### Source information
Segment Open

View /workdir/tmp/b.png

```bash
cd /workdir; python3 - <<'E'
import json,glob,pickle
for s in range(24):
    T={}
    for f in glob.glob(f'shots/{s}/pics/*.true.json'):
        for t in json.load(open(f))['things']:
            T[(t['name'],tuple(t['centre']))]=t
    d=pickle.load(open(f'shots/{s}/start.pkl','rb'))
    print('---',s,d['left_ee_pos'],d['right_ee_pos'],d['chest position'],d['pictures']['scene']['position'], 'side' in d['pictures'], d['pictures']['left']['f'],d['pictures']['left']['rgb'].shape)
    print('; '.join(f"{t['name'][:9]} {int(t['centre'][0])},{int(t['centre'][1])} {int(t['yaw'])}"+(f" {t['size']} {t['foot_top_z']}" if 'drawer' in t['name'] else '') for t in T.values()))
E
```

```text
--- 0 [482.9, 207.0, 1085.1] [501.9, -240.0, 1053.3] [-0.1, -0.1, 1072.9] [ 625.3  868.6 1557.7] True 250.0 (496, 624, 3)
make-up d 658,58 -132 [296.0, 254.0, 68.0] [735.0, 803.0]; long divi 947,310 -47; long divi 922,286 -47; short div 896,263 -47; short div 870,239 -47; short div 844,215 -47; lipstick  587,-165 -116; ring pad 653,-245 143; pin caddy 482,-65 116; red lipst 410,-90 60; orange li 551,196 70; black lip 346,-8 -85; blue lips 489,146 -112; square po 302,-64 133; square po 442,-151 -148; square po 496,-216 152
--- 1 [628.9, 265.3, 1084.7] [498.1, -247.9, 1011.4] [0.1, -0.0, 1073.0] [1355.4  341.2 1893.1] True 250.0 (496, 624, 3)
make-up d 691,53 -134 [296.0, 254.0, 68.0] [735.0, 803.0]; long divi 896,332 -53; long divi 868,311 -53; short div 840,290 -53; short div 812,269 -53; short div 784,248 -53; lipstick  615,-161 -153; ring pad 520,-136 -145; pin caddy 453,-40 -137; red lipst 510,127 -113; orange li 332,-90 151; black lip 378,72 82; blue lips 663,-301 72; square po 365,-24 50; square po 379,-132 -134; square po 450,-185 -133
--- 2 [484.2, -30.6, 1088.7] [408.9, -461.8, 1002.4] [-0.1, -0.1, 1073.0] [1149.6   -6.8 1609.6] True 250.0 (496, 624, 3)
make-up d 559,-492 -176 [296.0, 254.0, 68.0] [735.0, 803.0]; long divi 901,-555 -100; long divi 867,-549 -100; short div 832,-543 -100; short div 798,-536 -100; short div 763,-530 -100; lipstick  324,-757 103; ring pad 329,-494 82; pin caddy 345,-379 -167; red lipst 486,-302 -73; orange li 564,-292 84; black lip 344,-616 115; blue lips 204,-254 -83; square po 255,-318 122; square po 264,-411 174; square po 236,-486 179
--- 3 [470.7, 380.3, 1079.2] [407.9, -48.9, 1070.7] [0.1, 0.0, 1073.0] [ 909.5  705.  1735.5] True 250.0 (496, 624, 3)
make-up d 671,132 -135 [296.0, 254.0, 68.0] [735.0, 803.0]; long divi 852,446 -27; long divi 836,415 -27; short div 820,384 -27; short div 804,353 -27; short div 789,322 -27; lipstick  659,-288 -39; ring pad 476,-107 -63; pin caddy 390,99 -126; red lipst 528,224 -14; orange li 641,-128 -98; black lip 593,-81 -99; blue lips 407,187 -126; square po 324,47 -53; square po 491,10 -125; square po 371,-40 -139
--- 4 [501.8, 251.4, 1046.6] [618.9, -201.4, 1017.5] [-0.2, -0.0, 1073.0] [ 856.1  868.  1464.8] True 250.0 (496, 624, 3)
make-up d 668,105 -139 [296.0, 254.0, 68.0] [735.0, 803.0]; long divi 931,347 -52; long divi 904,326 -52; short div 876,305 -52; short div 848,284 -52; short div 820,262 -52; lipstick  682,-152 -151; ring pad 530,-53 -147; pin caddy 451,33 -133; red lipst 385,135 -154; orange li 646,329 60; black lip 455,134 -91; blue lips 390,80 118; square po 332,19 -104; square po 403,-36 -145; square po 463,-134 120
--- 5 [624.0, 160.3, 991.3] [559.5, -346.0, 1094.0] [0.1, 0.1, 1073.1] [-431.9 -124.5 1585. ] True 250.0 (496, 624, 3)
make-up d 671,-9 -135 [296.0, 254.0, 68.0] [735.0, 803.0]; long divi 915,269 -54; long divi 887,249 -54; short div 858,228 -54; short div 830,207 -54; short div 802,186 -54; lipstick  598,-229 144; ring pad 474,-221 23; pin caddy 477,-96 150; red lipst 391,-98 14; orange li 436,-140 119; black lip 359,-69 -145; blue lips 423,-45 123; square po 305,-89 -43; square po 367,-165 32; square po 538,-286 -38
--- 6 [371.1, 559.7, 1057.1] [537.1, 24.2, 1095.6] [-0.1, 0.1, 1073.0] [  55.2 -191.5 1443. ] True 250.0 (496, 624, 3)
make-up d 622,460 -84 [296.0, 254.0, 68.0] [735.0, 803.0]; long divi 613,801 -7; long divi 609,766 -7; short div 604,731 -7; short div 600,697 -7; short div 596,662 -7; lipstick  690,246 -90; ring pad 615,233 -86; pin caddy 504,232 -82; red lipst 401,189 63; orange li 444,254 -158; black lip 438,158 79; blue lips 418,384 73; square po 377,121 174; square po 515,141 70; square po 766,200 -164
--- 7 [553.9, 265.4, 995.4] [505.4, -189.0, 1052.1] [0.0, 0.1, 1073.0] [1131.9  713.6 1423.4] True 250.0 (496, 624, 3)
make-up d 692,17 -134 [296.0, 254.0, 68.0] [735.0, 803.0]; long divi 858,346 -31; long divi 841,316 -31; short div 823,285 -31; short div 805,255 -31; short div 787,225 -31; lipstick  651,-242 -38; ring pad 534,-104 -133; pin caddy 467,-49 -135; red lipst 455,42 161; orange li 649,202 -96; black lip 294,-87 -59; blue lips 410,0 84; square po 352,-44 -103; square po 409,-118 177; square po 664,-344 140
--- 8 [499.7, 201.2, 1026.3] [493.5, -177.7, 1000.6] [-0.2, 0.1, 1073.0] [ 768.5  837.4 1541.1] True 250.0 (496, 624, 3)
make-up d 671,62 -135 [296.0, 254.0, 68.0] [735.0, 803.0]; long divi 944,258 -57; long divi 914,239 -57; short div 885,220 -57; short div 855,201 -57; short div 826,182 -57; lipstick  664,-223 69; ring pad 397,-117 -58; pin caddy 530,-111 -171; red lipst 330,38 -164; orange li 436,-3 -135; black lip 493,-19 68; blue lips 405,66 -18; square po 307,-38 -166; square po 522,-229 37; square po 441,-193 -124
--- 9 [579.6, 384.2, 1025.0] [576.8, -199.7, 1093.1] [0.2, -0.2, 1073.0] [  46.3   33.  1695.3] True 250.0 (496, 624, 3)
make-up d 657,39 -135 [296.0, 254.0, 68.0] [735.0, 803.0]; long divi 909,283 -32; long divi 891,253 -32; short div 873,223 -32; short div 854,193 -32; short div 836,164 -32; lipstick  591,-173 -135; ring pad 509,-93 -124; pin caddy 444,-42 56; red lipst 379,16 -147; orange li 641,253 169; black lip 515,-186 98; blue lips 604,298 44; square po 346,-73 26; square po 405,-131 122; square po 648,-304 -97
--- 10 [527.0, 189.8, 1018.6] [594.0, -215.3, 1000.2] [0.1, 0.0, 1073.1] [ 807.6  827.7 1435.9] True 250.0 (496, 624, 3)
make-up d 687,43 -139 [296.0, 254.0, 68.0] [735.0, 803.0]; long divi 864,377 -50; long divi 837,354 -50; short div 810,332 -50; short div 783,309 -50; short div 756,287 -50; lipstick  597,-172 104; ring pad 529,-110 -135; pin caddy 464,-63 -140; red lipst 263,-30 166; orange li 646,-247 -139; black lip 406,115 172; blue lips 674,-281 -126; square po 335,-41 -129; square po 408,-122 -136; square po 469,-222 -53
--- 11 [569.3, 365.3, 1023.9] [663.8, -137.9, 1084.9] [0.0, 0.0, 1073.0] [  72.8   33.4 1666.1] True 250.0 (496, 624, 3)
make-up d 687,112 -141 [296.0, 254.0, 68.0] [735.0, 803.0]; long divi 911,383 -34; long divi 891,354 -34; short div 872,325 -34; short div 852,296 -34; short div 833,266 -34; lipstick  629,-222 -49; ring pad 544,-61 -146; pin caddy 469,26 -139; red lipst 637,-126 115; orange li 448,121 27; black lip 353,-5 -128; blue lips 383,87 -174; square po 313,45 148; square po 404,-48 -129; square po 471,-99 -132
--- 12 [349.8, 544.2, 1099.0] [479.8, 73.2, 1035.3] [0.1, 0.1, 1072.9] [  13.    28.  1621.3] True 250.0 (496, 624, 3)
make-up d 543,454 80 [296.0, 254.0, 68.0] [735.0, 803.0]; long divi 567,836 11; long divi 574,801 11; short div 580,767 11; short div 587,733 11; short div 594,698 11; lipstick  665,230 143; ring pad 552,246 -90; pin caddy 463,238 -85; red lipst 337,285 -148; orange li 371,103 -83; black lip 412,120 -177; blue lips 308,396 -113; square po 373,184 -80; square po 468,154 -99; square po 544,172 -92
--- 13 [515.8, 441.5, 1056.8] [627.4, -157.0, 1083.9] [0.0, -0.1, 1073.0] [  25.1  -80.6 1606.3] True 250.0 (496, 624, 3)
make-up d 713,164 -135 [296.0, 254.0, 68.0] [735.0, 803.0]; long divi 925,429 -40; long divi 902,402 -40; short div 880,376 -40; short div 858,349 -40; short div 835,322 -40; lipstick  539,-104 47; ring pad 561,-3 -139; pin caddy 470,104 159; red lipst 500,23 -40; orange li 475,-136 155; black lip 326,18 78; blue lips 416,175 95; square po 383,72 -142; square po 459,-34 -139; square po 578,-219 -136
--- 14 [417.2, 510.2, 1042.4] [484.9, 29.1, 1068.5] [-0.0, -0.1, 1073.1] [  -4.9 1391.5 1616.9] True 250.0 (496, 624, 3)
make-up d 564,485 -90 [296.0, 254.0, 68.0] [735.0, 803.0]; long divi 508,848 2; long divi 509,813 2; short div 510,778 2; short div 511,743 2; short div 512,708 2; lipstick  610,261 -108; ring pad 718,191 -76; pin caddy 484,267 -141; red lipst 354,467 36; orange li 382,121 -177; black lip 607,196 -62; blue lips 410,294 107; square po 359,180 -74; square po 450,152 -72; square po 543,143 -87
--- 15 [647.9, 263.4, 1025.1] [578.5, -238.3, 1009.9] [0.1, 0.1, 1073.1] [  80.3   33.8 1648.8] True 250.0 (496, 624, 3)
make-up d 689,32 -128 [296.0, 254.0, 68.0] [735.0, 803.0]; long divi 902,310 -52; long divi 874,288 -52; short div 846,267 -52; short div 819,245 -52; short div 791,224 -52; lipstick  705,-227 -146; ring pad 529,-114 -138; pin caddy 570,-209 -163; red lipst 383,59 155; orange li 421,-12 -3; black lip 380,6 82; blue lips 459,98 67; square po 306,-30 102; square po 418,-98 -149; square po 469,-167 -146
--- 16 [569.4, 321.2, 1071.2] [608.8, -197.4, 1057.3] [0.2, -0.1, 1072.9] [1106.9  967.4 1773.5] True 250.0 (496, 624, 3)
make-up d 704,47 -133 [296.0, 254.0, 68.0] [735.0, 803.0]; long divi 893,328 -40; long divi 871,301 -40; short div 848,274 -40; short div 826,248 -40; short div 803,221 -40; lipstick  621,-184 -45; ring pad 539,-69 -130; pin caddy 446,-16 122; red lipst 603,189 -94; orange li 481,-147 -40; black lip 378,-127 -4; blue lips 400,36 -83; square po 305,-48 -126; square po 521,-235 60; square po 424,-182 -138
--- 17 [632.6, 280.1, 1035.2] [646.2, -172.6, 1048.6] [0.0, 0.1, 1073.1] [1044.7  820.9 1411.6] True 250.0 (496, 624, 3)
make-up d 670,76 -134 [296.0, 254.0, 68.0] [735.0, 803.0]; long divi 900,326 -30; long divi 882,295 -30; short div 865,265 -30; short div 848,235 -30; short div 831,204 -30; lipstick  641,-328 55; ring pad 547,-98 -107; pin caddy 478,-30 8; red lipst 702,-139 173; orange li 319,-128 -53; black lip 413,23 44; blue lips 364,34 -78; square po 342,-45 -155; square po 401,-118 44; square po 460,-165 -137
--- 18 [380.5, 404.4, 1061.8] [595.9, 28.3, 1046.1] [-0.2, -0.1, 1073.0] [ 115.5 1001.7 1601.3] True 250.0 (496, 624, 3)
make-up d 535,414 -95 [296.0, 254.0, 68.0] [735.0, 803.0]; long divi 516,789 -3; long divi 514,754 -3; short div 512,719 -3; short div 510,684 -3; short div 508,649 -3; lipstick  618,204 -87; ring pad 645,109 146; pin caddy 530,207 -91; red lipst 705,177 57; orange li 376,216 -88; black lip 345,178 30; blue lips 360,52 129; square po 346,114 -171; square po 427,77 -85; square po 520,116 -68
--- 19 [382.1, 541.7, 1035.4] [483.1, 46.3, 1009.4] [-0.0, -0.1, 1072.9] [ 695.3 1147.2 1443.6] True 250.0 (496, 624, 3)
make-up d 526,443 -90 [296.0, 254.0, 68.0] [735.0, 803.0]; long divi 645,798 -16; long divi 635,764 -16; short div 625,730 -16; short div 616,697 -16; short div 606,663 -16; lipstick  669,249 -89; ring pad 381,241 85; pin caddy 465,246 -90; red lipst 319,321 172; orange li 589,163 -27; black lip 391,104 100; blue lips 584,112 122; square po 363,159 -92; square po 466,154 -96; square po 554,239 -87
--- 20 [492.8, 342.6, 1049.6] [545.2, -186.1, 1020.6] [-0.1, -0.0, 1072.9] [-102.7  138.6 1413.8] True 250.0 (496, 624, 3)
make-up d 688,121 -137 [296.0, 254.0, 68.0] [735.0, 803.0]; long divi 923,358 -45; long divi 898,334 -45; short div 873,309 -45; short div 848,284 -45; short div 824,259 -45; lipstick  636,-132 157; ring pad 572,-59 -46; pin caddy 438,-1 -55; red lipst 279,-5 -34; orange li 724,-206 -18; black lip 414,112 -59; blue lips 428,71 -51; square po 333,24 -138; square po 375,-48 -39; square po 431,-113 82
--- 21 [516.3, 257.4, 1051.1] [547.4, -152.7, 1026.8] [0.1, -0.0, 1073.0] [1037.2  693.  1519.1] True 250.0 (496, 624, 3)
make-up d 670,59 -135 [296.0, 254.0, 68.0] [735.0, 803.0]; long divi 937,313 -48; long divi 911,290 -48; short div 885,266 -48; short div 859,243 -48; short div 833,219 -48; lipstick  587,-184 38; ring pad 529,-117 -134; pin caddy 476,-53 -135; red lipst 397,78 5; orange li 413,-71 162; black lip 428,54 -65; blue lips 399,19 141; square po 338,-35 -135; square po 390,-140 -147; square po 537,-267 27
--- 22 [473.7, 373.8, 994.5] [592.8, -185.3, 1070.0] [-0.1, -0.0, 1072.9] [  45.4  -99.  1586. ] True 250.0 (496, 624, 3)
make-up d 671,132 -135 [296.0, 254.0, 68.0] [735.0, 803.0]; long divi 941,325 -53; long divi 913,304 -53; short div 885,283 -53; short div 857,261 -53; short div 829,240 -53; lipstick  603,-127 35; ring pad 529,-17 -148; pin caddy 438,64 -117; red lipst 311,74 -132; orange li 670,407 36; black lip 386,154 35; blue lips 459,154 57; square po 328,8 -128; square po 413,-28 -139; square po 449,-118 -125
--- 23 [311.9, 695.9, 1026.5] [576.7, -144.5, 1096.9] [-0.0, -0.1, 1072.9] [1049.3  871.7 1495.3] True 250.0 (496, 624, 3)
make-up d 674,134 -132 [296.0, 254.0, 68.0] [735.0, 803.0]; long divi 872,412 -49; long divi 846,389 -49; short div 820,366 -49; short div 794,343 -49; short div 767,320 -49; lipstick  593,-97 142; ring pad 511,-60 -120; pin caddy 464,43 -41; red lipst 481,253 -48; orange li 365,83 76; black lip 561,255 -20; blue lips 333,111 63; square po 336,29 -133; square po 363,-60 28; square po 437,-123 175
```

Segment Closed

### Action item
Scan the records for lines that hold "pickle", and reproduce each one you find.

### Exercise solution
import json,glob,pickle
    d=pickle.load(open(f'shots/{s}/start.pkl','rb'))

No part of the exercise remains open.